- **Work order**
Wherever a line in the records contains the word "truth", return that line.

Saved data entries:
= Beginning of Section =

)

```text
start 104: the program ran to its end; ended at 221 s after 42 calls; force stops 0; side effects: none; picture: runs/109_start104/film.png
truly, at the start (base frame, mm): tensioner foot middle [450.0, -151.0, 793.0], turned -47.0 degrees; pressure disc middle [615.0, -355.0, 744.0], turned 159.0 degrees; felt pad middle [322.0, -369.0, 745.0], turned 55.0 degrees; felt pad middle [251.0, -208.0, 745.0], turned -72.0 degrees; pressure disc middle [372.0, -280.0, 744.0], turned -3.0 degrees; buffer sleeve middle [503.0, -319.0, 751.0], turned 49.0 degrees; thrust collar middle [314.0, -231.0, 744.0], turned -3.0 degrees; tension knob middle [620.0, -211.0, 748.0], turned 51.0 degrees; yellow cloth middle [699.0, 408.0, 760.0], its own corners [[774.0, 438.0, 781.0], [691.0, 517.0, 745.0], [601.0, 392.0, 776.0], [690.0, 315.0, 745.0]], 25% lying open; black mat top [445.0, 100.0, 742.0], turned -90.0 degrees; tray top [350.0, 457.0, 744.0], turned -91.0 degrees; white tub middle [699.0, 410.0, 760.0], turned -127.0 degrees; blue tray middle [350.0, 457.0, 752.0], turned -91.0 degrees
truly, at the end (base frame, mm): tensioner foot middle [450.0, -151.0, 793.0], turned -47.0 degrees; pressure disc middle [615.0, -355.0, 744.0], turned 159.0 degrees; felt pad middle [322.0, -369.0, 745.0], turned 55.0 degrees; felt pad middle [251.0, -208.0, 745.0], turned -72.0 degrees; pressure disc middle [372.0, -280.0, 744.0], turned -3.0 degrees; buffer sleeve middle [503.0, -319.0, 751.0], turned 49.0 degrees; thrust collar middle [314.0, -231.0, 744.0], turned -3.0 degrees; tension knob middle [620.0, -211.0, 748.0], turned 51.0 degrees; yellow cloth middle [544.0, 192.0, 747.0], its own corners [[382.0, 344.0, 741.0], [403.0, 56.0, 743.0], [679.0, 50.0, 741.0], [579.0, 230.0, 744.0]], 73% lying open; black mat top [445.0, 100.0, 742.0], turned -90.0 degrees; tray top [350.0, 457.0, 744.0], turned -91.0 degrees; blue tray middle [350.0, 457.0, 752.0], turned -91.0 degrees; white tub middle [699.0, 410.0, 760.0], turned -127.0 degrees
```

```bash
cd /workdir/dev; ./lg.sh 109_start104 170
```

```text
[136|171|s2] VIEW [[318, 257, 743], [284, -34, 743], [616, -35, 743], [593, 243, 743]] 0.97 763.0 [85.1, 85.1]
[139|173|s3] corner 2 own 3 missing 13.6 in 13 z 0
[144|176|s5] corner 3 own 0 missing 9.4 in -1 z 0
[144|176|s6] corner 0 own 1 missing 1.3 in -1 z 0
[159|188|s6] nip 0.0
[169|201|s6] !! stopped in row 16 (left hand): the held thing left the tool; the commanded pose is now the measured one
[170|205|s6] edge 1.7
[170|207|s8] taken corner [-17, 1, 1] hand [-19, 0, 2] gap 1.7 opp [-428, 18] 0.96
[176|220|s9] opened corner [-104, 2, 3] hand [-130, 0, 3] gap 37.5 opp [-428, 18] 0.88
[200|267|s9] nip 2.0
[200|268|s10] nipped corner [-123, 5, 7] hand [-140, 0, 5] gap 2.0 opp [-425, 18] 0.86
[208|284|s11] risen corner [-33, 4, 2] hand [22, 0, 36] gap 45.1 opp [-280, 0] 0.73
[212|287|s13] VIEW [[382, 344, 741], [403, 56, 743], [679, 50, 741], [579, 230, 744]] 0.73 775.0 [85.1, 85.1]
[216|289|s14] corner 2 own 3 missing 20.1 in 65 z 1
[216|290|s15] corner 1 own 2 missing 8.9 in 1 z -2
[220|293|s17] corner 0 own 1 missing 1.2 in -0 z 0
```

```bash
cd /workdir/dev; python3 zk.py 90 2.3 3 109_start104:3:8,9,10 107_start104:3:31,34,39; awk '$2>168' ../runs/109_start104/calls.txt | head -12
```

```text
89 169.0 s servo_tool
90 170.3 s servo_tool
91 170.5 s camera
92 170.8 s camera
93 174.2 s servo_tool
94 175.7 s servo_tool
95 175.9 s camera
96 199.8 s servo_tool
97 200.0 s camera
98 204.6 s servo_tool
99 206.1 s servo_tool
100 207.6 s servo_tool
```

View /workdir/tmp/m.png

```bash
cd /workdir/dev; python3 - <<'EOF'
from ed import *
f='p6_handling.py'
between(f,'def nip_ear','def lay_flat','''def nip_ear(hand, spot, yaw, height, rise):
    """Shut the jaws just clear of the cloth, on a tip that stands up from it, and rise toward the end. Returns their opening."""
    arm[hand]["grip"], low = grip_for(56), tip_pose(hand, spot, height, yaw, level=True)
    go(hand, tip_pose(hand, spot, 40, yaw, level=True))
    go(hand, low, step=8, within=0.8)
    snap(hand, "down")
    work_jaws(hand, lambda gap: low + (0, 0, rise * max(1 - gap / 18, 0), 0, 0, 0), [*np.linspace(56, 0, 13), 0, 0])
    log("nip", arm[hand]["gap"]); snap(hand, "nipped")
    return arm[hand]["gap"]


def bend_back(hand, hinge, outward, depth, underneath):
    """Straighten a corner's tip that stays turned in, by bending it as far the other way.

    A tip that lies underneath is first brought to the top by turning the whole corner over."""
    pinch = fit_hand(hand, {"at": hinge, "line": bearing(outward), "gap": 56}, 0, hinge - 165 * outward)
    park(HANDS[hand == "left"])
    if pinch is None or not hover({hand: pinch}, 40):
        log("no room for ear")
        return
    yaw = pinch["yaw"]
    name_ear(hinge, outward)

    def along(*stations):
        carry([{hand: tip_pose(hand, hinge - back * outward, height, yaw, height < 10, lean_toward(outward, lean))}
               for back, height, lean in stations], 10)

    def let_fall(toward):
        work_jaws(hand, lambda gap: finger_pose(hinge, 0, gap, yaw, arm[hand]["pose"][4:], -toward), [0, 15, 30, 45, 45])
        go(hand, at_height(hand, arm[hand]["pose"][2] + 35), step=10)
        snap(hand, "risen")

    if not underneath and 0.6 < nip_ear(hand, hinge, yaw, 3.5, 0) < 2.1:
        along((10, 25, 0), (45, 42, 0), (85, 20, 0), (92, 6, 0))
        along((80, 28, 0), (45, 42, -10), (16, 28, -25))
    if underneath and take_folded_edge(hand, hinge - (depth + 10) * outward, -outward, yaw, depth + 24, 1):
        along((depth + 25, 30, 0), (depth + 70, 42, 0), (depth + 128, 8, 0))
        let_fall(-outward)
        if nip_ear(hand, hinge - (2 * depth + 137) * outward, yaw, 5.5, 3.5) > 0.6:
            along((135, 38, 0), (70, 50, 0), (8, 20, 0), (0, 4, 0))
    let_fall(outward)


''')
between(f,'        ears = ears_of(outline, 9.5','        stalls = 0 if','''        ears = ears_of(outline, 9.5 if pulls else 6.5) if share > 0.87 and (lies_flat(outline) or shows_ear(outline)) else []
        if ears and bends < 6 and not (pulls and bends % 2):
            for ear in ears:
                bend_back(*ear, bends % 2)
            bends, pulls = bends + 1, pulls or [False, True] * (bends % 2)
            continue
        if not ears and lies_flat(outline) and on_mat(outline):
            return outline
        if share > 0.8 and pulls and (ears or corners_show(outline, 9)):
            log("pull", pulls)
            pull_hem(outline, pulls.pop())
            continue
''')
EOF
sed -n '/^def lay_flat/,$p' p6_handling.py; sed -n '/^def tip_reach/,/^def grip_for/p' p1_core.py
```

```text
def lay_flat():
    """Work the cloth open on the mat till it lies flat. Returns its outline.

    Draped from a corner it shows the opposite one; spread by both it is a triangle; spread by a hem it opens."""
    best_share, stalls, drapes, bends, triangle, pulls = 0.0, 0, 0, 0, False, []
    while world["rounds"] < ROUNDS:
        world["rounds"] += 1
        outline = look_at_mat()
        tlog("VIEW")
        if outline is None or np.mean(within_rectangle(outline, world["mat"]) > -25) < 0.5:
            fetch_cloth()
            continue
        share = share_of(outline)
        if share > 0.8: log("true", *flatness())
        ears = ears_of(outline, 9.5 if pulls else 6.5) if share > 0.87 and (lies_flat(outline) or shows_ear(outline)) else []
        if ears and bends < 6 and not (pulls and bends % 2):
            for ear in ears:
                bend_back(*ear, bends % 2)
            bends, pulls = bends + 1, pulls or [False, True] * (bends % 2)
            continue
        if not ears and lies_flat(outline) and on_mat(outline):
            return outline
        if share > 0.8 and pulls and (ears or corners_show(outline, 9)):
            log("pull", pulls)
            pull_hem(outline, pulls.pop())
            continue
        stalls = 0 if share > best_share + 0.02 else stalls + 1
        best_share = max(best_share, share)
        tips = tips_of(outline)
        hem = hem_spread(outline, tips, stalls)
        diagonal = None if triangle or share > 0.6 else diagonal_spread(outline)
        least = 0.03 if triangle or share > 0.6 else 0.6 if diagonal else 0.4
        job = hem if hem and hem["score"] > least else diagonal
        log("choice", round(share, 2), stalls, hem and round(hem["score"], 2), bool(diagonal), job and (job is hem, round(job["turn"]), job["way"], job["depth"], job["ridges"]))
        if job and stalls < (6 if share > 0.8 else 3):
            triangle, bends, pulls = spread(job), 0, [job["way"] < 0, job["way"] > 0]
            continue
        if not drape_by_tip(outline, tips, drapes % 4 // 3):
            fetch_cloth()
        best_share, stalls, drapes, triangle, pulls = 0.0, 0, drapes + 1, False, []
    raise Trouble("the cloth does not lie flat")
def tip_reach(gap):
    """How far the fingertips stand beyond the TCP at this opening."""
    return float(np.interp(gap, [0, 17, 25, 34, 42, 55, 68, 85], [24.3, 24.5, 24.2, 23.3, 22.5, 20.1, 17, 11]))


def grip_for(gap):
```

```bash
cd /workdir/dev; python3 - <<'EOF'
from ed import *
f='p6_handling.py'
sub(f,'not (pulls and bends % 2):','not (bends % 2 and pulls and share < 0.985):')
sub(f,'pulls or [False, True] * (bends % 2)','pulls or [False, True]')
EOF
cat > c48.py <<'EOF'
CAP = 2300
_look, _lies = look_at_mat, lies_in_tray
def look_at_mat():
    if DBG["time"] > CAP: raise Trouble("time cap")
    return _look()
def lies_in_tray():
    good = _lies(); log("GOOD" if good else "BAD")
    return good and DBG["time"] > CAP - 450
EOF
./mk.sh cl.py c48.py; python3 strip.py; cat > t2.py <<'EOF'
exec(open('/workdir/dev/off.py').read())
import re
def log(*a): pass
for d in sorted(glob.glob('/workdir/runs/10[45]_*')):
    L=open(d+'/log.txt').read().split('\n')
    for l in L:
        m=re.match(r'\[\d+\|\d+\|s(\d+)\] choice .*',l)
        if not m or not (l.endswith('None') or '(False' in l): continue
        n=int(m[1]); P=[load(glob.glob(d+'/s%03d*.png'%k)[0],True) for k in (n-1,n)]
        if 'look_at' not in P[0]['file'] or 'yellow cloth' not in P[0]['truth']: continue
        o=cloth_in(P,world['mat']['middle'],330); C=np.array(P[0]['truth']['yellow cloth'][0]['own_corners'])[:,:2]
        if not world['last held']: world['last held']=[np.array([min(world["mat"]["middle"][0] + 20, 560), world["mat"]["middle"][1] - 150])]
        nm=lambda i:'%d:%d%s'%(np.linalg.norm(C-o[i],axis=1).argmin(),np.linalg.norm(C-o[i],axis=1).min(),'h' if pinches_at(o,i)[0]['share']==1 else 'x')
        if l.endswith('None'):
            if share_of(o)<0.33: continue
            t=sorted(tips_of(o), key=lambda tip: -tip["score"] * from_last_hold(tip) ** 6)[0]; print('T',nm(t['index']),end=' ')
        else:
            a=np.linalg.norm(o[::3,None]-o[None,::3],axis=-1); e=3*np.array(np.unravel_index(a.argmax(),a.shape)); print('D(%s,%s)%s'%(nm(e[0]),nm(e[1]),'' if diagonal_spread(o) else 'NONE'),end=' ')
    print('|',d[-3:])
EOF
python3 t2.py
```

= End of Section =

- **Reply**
        if 'look_at' not in P[0]['file'] or 'yellow cloth' not in P[0]['truth']: continue
        o=cloth_in(P,world['mat']['middle'],330); C=np.array(P[0]['truth']['yellow cloth'][0]['own_corners'])[:,:2]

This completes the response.